15 Avril 2022
Parmi les fleurs qui symbolisent l’arrivée du printemps, pour moi, il y a le magnolia. Peut-être parce qu’il y en avait un dans mon jardin, enfant. Je guettais les premières, toutes premières primevères jaunes, puis le soupir du forsythia… lorsqu’éclataient, soudain, abruptement, sur les tiges nues, les porcelaines du magnolia.
Depuis, j’ai pris l’habitude de parcourir ma petite ville à pied de magnolia en magnolia – je les ai quasiment tous repérés dans les jardins, surtout les plus beaux, immenses, courbant leurs branches en orbe du ciel à la terre. Moment suspendu entre deux saisons, un peu en dehors de la réalité.
Et pendant ce temps, je regarde, j’écoute, je sens, à l’affût du moindre signe du printemps naissant, les tout premiers bourgeons qui apparaissent, encore à peine visibles, les tiges des jonquilles et tulipes qui se préparent…
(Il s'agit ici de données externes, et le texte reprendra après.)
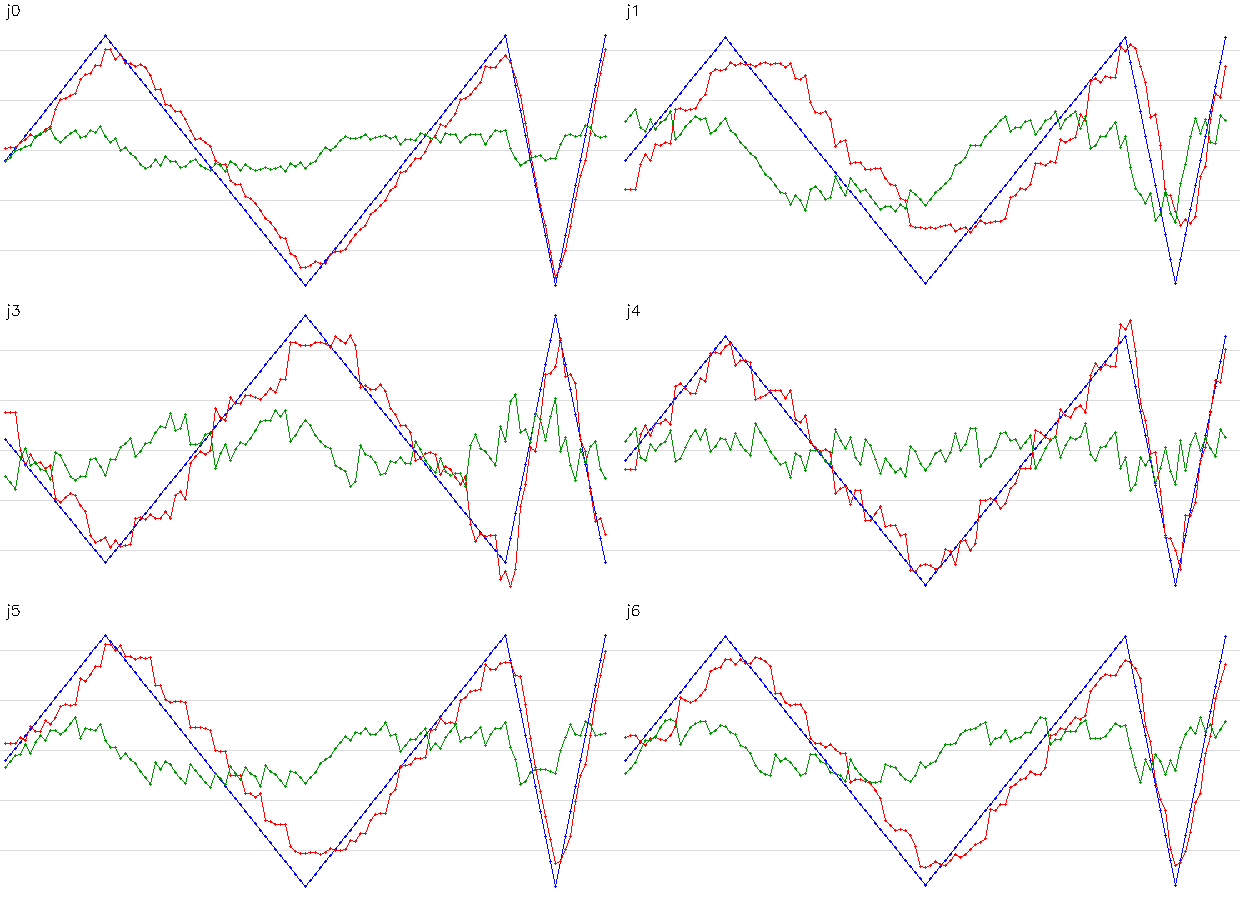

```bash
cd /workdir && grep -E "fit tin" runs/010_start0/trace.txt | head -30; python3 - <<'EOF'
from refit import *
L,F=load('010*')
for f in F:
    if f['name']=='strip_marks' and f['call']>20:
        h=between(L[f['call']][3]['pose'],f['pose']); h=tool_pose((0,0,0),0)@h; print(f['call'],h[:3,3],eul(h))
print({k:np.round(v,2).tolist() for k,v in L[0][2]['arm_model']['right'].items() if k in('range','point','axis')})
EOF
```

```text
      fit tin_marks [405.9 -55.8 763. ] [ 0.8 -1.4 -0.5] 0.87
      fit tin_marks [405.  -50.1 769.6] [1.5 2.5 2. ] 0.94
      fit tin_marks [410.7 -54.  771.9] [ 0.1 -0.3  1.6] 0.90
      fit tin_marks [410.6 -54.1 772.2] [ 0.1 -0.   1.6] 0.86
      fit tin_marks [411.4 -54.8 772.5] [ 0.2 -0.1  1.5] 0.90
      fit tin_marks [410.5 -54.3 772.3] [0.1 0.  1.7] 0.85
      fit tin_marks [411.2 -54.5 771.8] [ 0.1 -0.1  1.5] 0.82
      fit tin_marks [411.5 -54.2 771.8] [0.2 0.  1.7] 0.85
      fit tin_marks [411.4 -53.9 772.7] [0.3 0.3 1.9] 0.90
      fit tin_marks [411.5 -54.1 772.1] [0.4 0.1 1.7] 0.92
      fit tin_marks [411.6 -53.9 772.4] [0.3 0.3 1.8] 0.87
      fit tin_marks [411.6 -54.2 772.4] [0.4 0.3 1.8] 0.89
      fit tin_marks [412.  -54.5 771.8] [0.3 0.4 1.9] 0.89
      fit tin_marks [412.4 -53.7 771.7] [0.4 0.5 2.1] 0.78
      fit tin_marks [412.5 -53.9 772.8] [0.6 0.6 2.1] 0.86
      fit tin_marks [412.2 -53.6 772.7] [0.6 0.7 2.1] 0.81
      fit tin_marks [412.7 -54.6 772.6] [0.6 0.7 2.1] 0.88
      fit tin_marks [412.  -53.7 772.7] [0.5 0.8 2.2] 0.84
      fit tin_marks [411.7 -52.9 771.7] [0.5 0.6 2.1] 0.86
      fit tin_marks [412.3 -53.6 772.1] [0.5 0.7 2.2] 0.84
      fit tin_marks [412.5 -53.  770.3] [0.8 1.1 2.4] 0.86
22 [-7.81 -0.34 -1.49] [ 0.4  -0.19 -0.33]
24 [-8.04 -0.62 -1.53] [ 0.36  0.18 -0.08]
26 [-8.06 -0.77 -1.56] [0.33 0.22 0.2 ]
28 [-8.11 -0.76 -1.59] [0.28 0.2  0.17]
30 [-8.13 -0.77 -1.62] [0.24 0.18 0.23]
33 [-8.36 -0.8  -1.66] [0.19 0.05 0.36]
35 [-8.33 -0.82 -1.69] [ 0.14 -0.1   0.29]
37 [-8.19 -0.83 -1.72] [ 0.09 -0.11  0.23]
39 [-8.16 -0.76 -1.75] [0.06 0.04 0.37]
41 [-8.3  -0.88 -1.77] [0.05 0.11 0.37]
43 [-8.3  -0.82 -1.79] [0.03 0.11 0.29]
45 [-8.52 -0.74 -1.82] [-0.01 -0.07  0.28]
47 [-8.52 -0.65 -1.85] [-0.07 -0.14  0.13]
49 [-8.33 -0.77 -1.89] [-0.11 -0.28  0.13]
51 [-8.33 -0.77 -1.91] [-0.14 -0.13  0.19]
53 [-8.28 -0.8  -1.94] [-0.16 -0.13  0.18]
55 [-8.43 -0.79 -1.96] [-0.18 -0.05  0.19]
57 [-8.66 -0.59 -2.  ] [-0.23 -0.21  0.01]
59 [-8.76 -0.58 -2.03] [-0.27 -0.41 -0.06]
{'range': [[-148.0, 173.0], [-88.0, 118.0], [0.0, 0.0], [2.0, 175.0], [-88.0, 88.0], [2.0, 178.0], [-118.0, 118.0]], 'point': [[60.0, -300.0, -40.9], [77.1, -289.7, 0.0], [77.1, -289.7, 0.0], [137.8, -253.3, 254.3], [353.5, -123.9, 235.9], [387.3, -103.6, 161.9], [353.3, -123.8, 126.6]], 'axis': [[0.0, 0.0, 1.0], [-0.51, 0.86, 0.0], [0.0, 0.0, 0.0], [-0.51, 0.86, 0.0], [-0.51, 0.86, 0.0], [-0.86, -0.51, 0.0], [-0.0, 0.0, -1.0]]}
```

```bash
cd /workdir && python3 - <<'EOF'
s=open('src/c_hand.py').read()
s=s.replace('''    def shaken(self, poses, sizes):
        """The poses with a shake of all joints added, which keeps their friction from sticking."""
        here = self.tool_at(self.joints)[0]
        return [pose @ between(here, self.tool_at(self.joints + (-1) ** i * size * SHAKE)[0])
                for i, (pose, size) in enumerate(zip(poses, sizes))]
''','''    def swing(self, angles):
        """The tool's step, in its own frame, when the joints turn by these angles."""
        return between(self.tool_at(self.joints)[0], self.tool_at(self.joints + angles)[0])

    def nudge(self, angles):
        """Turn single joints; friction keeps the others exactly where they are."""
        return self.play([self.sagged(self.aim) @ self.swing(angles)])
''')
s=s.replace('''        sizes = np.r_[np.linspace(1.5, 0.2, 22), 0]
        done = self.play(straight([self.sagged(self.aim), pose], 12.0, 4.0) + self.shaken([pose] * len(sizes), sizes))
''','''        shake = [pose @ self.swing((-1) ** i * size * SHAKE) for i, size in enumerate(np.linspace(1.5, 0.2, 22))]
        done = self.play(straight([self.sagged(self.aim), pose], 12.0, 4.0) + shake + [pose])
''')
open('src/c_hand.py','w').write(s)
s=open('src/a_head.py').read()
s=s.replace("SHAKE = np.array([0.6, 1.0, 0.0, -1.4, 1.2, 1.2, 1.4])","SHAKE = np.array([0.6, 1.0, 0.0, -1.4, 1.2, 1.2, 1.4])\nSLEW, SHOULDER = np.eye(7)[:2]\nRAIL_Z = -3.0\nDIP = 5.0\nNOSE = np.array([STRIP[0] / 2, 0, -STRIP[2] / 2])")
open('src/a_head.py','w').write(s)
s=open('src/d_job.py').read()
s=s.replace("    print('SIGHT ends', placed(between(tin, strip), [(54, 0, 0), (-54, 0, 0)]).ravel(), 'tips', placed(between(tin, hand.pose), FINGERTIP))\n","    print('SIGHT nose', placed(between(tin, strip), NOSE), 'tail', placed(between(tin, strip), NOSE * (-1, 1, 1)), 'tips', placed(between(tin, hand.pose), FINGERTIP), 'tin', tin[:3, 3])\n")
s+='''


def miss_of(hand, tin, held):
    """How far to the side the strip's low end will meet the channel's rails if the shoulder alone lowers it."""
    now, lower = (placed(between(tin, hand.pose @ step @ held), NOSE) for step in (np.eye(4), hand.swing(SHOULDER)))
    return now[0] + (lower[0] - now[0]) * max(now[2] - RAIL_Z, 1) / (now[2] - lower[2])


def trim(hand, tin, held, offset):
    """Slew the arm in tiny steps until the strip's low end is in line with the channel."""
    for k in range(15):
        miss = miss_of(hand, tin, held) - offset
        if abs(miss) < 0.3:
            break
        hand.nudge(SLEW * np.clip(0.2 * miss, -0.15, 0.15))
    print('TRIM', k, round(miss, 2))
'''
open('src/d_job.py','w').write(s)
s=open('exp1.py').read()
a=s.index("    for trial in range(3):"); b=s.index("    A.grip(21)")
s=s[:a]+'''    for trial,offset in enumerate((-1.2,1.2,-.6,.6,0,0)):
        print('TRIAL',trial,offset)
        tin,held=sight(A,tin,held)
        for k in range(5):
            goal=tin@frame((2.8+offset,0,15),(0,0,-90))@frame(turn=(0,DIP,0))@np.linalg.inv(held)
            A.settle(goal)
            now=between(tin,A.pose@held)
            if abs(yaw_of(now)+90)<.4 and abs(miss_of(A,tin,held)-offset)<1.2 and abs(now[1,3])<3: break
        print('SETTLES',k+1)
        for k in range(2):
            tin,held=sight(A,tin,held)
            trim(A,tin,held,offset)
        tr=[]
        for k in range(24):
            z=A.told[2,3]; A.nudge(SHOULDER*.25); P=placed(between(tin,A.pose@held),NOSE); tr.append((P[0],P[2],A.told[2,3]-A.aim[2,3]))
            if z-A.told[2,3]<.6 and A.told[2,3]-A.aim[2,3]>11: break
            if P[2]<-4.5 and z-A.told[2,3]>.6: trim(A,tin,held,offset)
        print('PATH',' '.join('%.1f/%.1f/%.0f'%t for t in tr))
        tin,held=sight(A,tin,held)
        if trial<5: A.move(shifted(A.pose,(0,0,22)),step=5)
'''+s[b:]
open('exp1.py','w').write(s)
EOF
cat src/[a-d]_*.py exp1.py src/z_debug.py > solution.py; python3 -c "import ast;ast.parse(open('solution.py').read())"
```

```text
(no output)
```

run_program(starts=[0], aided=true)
Et soudain, tout s’accélère, tout arrive en même temps et je n’arrive plus à suivre ; des jonquilles partout, des tulipes bientôt, et les pruniers et les cerisiers, et pommiers, et mille autres fleurs qui surgissent dans les jardins et les sous-bois. En quelques jours à peine, les arbres passent du brun au vert et les bourgeons indistincts forment une nuée de verdure naissante. Et, comme chaque année, je me dis que tout cela va trop vite, je n’arrive pas à suivre. J’ai le sentiment qu’il me faudrait rester assise sous les arbres toute la journée pour ne rien manquer du bal du printemps. Et, comme chaque année, je me sens frustrée, et j’ai l’impression d’avoir raté quelque chose de ce moment magique entre toutes les saisons.